GLUTEN-FREE SWEETHEART CAKE



Gluten-Free Sweetheart Cake image

Share a lovely cake that you can enjoy gluten freely.

Provided by By Betty Crocker Kitchens

Categories     Dessert

Time 2h15m

Yield 8

Number Of Ingredients 6

1 box Betty Crocker™ Gluten Free devil's food cake mix
Water, butter and eggs called for on cake mix box
1 cup Betty Crocker™ Whipped fluffy white frosting (from 12-oz container)
3 rolls Betty Crocker™ Fruit by the Foot™ strawberry chewy fruit snack (from 4.5-oz box)
1 roll Betty Crocker™ Fruit Roll-Ups® green chewy fruit snack (from 5-oz box Blastin' Berry Hot Colors )
Red colored sugar

Steps:

  • Heat oven to 350°F. Grease bottom only of 8-inch heart-shaped foil pan with shortening or cooking spray. Make cake mix as directed on box, using water, butter and eggs.
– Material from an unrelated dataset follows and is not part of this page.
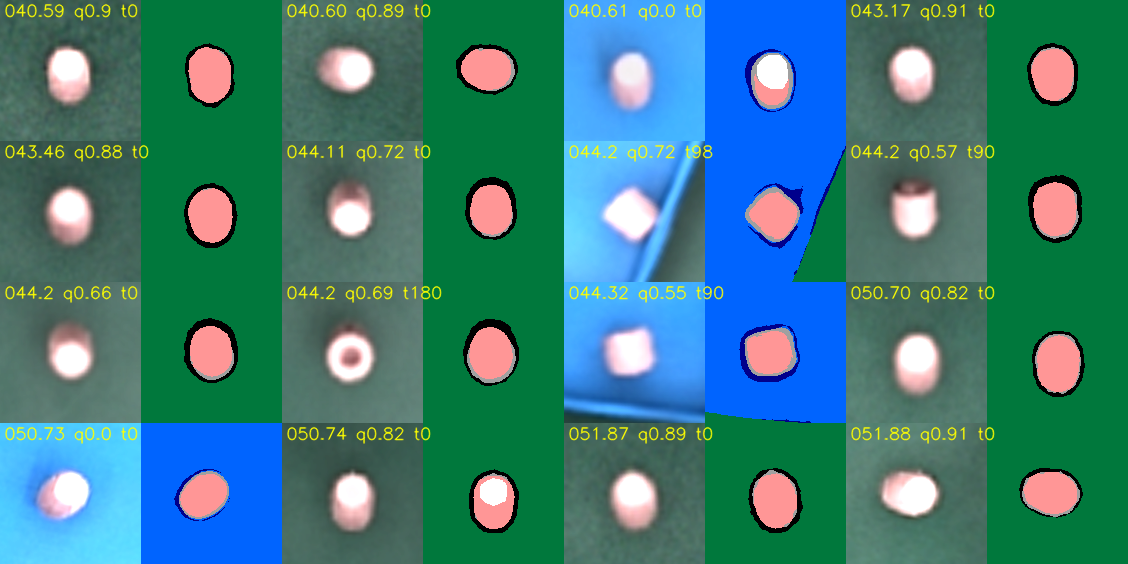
Pour into pan.
  • Bake 44 to 49 minutes or until toothpick inserted in center comes out clean. Cool completely, about 1 hour.
  • Frost cake with frosting.
  • To make rose, unroll strawberry fruit snack; cut in half crosswise. Starting at one short end, roll up one half to form a rose. Repeat for desired number of roses. Arrange roses on frosted cake. Unroll fruit roll-up, cut small leaves from green portion. Place leaves next to roses. Sprinkle edge of cake with colored sugar.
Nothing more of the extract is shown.